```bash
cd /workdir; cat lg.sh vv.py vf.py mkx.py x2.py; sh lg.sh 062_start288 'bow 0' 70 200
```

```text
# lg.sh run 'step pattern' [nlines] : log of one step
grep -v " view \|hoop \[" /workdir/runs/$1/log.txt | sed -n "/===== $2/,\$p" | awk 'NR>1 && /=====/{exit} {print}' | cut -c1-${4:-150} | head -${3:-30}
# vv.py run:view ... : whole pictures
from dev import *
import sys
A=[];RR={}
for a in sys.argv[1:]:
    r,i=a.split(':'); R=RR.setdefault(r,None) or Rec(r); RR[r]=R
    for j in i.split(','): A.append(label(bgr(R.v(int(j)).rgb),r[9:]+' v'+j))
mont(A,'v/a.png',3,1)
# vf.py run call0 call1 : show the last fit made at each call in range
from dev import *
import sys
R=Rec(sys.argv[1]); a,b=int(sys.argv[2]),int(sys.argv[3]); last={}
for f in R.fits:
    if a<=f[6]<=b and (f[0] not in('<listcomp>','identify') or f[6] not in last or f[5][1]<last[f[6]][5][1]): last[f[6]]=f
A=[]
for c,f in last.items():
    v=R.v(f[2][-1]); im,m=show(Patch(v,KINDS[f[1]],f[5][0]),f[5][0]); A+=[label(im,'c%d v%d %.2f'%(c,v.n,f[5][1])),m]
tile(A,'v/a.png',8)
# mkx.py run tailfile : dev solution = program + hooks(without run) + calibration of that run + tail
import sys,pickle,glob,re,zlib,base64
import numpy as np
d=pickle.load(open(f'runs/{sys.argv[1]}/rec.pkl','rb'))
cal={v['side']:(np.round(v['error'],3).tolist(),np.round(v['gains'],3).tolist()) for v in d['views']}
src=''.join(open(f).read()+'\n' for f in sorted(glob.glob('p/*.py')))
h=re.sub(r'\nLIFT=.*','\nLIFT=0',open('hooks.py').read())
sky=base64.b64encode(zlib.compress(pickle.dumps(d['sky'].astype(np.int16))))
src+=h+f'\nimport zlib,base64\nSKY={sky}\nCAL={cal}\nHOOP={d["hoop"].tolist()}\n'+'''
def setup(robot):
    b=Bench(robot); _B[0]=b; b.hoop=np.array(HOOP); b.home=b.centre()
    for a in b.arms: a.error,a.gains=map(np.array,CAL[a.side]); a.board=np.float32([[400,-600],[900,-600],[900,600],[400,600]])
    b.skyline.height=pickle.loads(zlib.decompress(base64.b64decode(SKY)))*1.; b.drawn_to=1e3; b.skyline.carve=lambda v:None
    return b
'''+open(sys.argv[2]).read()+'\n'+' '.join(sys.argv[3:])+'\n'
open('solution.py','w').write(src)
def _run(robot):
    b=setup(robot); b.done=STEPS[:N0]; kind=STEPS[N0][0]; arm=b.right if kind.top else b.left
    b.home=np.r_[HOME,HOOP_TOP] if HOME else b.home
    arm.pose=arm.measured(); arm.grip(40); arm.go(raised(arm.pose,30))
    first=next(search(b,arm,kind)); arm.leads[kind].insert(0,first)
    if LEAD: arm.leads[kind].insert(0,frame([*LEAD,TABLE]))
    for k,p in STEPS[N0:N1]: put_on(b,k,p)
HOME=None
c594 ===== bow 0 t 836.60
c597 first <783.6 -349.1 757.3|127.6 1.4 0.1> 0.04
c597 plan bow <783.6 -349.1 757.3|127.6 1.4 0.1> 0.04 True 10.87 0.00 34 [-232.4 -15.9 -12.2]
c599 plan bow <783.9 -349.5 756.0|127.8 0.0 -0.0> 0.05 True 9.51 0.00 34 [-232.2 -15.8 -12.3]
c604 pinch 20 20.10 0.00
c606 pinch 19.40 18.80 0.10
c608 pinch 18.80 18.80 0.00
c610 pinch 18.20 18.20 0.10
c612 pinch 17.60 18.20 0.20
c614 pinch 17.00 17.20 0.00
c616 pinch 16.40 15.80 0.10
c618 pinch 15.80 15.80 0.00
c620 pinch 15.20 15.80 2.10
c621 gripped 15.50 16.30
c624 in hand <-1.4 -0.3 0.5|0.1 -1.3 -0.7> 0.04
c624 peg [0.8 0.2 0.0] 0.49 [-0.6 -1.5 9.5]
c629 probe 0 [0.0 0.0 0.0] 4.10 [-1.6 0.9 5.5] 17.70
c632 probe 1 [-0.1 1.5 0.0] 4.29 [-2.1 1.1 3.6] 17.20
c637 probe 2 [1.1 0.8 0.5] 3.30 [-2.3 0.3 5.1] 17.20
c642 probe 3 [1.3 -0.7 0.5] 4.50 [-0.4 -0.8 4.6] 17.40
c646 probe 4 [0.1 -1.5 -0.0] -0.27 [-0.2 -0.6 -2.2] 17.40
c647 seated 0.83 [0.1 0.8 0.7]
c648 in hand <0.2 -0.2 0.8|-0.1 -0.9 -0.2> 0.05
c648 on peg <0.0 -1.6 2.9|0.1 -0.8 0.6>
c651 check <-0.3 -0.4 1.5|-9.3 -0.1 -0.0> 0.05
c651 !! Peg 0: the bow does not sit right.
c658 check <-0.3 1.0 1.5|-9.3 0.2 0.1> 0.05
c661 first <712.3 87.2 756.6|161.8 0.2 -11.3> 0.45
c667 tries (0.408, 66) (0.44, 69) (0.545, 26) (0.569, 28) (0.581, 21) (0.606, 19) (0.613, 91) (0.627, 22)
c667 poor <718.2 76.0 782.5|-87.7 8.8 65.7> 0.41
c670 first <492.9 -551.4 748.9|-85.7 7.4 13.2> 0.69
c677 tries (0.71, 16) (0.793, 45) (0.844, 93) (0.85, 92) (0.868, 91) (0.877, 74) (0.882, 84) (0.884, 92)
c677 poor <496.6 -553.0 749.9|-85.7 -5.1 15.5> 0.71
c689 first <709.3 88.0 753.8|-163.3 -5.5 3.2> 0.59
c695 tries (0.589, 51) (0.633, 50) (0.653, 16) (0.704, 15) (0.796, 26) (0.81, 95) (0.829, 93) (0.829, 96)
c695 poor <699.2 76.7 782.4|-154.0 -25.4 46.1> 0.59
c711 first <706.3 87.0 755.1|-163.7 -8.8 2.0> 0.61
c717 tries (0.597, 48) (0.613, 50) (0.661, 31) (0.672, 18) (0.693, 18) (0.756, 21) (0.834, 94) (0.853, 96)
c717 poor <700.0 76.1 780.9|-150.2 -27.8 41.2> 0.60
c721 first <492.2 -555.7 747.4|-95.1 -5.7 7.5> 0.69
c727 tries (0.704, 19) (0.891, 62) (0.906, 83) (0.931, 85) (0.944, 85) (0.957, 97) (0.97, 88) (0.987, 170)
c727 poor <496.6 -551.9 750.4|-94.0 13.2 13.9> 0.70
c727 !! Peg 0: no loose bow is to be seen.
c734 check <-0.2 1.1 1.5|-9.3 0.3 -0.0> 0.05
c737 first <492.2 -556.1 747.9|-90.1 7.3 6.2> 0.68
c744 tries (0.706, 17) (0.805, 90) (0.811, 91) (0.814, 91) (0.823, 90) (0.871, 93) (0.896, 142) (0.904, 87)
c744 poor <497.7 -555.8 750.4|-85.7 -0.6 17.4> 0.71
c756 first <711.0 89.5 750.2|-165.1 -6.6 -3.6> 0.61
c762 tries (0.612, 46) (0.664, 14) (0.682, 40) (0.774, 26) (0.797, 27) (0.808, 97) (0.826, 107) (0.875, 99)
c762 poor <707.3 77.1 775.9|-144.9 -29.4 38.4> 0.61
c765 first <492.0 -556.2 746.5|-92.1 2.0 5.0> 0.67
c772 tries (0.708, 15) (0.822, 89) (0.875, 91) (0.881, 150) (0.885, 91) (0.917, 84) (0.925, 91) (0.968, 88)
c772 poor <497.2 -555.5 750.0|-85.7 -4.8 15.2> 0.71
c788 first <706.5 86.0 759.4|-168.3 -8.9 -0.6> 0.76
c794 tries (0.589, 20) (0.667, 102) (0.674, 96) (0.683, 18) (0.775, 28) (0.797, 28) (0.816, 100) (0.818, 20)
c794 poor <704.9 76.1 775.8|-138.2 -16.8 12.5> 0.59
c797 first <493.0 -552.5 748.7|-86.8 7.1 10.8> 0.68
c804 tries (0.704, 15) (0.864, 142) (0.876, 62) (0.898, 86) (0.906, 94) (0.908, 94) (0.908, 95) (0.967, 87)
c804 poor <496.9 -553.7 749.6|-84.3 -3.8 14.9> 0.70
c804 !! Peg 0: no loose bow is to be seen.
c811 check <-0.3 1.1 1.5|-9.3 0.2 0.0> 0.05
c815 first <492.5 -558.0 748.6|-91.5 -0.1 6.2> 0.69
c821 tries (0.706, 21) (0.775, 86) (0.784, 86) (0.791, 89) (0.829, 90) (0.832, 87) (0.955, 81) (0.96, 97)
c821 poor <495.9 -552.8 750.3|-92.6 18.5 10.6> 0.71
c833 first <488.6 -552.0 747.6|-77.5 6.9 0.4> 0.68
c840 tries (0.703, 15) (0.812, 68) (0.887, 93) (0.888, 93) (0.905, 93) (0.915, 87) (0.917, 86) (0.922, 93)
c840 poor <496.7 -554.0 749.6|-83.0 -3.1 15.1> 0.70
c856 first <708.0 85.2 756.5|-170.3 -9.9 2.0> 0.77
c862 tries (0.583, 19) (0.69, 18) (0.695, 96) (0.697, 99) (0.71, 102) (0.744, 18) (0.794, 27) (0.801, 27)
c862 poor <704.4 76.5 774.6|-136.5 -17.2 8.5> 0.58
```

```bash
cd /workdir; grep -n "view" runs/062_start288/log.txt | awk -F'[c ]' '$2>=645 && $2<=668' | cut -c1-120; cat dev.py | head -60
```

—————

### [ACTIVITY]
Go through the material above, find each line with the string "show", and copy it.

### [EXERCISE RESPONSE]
# vf.py run call0 call1 : show the last fit made at each call in range
    v=R.v(f[2][-1]); im,m=show(Patch(v,KINDS[f[1]],f[5][0]),f[5][0]); A+=[label(im,'c%d v%d %.2f'%(c,v.n,f[5][1])),m]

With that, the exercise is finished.